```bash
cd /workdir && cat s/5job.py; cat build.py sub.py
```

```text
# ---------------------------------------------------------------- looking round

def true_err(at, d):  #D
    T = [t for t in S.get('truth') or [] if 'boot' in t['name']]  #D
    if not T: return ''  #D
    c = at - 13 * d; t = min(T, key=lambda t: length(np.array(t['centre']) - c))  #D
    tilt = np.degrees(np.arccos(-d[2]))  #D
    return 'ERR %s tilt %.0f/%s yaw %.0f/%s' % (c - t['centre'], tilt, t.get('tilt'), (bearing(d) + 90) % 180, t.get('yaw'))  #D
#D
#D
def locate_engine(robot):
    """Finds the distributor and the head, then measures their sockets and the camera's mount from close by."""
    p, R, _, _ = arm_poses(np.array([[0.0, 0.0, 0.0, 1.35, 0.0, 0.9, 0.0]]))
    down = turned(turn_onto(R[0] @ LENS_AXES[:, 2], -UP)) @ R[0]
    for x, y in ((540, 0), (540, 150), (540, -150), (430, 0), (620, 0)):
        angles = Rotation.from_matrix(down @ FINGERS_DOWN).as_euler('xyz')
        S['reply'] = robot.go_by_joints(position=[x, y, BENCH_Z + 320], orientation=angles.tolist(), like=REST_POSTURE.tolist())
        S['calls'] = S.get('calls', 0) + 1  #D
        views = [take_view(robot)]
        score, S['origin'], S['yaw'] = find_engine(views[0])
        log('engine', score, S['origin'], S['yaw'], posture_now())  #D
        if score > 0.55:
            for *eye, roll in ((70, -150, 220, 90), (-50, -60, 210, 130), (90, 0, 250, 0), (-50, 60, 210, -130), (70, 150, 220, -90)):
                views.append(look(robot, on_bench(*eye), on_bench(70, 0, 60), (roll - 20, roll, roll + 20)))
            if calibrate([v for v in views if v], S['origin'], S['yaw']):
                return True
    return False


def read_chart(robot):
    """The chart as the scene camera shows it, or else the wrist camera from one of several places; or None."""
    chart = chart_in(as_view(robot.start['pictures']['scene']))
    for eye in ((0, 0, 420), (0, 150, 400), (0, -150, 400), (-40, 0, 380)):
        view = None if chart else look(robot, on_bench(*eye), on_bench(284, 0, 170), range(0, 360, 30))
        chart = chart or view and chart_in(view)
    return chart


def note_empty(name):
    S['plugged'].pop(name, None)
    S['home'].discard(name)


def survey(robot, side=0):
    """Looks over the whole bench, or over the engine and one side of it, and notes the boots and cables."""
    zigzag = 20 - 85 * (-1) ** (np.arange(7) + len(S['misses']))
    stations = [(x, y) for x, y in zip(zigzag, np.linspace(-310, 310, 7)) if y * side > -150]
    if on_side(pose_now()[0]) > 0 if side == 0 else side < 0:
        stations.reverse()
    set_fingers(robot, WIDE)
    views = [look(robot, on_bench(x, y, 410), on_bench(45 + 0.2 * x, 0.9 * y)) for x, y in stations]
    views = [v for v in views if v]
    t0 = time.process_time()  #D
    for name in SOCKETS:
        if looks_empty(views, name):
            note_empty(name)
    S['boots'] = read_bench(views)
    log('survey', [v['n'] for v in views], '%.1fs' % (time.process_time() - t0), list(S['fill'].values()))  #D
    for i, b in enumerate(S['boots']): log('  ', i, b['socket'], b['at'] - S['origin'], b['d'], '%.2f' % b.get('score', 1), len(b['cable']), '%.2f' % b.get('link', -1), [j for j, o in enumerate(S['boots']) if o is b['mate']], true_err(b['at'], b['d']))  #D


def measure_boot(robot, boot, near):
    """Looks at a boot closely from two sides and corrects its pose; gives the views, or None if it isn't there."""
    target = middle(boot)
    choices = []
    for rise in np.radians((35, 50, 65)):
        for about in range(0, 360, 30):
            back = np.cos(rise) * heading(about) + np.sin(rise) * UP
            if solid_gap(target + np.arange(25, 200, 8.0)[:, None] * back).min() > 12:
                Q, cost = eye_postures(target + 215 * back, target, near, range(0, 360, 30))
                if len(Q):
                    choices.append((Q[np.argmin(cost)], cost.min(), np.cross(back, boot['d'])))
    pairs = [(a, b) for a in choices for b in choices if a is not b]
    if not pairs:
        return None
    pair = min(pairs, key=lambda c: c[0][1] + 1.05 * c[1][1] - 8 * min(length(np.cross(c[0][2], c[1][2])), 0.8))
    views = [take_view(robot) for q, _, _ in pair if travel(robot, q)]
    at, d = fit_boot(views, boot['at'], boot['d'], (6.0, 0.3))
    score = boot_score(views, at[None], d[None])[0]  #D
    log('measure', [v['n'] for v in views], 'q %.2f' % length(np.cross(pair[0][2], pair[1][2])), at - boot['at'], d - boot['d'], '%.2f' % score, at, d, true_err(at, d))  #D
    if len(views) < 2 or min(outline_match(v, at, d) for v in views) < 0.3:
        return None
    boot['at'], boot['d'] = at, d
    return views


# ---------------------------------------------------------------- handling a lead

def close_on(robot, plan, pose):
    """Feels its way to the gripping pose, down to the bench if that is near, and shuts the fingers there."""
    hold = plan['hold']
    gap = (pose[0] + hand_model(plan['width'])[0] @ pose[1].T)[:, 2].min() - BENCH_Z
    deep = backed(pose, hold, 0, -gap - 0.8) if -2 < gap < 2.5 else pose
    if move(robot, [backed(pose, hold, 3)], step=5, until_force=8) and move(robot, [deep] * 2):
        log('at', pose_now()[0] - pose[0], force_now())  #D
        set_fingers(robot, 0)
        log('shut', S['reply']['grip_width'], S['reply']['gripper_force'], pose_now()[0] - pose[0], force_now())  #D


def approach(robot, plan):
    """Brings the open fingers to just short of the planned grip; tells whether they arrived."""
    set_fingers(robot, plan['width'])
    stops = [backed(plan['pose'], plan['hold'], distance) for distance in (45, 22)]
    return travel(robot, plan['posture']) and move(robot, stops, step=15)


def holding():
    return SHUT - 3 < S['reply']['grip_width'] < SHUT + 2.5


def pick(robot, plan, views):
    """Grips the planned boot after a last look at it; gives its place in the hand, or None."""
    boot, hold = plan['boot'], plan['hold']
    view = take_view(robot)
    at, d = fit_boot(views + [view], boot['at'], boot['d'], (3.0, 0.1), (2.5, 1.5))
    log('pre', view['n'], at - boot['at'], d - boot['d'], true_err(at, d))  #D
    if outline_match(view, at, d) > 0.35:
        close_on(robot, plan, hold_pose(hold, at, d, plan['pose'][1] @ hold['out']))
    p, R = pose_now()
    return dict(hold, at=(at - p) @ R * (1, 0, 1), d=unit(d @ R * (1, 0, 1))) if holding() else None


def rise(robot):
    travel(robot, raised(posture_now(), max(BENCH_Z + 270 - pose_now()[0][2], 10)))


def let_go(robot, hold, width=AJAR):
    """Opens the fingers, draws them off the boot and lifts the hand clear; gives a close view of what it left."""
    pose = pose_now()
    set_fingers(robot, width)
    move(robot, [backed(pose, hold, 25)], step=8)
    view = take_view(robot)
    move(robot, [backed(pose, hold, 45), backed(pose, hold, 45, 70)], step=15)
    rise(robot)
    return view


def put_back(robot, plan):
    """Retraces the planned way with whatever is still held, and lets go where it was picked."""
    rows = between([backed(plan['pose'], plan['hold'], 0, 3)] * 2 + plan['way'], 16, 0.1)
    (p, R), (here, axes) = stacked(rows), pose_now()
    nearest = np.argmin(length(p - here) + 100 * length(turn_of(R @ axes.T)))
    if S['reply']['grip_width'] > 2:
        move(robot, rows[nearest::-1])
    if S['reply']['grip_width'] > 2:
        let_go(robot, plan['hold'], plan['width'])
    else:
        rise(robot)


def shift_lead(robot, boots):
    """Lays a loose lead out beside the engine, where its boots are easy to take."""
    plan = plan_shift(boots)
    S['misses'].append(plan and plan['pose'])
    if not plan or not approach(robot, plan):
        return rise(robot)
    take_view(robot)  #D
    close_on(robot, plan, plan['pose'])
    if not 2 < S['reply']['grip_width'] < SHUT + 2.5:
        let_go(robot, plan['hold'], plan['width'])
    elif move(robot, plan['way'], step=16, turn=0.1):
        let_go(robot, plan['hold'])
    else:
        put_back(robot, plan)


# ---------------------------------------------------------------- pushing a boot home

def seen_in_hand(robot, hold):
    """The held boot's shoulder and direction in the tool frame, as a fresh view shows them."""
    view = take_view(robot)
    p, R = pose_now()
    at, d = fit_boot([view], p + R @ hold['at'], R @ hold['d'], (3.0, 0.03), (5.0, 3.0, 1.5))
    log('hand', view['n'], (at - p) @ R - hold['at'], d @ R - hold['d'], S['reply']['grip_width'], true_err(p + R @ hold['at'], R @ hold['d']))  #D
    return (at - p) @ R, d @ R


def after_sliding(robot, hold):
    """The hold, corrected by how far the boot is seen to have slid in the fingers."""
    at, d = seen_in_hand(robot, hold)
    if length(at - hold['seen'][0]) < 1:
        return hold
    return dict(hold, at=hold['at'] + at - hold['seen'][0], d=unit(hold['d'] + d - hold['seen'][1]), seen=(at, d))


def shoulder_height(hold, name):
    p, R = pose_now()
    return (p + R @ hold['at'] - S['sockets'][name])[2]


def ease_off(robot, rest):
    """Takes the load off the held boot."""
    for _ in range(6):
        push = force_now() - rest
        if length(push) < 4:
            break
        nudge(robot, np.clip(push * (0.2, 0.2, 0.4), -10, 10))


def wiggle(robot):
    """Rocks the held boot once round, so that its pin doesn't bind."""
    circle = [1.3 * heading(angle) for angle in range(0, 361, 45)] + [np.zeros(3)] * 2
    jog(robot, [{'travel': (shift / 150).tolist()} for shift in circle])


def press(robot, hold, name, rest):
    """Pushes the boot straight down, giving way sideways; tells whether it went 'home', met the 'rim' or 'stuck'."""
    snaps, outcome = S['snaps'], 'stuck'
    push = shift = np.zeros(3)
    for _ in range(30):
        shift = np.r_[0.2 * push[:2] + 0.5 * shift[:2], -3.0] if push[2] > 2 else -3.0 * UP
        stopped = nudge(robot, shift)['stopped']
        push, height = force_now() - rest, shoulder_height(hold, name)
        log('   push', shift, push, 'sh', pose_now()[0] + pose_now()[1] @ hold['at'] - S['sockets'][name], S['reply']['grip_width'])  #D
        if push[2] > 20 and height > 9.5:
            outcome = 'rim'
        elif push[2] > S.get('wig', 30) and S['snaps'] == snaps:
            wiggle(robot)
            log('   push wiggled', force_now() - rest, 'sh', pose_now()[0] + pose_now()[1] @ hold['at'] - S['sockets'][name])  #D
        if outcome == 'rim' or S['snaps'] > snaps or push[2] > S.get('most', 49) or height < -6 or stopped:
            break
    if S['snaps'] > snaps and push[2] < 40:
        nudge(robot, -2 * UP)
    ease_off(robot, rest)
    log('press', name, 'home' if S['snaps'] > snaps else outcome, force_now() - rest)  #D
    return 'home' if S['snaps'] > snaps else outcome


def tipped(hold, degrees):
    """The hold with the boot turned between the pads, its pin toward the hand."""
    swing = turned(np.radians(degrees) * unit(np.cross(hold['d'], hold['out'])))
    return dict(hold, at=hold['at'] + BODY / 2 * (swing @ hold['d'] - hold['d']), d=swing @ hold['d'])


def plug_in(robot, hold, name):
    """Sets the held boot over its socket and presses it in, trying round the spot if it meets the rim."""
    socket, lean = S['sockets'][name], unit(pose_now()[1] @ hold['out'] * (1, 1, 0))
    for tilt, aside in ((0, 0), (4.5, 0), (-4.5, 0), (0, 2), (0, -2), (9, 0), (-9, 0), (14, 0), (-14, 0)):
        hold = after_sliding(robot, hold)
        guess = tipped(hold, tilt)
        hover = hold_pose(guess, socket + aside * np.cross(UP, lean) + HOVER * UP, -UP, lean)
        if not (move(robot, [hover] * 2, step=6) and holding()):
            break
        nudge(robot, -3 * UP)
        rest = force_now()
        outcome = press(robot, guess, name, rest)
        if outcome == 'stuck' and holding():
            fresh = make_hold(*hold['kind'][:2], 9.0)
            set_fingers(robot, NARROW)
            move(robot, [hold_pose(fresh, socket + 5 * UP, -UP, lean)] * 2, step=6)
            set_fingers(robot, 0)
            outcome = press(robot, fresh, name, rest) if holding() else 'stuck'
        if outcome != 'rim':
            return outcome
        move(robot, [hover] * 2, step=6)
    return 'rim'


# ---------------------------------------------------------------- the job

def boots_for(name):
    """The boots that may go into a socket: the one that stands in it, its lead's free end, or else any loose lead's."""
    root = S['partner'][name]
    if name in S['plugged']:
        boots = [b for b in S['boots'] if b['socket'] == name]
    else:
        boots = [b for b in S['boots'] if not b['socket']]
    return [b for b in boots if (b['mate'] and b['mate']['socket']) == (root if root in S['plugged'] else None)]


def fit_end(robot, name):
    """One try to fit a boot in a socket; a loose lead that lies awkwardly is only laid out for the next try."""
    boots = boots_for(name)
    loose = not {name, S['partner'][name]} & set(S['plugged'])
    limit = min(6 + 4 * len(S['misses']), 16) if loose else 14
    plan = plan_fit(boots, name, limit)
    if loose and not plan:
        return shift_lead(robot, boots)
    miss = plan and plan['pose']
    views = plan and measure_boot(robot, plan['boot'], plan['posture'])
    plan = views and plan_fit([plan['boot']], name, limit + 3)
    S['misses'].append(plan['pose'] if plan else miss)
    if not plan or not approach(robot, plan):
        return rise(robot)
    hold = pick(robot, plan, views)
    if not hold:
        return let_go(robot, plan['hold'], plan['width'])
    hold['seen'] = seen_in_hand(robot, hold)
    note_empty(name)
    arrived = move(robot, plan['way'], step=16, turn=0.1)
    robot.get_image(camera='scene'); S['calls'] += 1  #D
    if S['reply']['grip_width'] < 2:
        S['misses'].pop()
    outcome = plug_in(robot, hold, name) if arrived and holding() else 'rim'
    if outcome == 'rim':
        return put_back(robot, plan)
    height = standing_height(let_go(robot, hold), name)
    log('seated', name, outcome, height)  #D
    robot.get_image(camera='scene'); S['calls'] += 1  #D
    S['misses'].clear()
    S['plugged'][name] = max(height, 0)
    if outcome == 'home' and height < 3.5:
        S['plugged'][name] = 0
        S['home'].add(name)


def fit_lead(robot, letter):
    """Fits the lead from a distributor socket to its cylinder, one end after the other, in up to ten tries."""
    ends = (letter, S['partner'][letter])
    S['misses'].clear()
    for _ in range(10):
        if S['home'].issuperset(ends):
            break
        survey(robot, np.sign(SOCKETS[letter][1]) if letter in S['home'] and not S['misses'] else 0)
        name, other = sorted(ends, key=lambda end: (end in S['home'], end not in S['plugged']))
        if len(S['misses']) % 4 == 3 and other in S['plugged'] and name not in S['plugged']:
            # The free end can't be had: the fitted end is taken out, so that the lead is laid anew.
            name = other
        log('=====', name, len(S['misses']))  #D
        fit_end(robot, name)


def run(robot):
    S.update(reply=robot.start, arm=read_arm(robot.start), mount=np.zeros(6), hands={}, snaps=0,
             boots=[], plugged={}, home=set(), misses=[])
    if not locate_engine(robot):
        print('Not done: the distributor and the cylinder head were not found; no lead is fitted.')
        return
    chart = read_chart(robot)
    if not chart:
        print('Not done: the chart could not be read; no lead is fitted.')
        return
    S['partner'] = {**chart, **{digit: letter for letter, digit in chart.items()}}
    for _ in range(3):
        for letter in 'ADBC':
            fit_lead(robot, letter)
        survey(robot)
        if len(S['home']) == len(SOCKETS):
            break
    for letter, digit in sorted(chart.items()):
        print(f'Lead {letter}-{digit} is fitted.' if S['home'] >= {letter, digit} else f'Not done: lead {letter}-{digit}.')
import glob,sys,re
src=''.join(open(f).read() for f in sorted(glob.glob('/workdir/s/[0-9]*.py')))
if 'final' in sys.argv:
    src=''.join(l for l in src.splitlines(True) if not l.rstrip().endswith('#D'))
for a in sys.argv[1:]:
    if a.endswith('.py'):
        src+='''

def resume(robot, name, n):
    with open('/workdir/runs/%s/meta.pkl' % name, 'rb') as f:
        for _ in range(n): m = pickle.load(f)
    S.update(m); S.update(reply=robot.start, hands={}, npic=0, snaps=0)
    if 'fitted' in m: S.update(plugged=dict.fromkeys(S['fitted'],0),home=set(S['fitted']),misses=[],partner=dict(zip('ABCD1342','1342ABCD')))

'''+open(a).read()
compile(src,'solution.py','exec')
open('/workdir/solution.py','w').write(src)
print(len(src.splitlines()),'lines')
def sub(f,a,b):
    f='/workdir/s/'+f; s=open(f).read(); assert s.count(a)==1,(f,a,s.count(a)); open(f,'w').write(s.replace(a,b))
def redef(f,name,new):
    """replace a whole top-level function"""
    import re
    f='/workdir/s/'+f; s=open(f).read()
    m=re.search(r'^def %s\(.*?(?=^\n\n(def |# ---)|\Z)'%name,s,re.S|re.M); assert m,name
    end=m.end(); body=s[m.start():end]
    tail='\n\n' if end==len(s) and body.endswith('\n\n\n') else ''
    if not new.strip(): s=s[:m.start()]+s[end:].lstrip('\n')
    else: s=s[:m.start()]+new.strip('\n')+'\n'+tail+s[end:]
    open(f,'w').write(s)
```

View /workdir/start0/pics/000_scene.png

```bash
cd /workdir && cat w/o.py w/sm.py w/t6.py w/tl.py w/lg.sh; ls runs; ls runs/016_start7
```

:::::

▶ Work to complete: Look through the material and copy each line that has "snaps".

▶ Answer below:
    snaps, outcome = S['snaps'], 'stuck'
        elif push[2] > S.get('wig', 30) and S['snaps'] == snaps:
        if outcome == 'rim' or S['snaps'] > snaps or push[2] > S.get('most', 49) or height < -6 or stopped:
    if S['snaps'] > snaps and push[2] < 40:
    log('press', name, 'home' if S['snaps'] > snaps else outcome, force_now() - rest)  #D
    return 'home' if S['snaps'] > snaps else outcome
    S.update(reply=robot.start, arm=read_arm(robot.start), mount=np.zeros(6), hands={}, snaps=0,
    S.update(m); S.update(reply=robot.start, hands={}, npic=0, snaps=0)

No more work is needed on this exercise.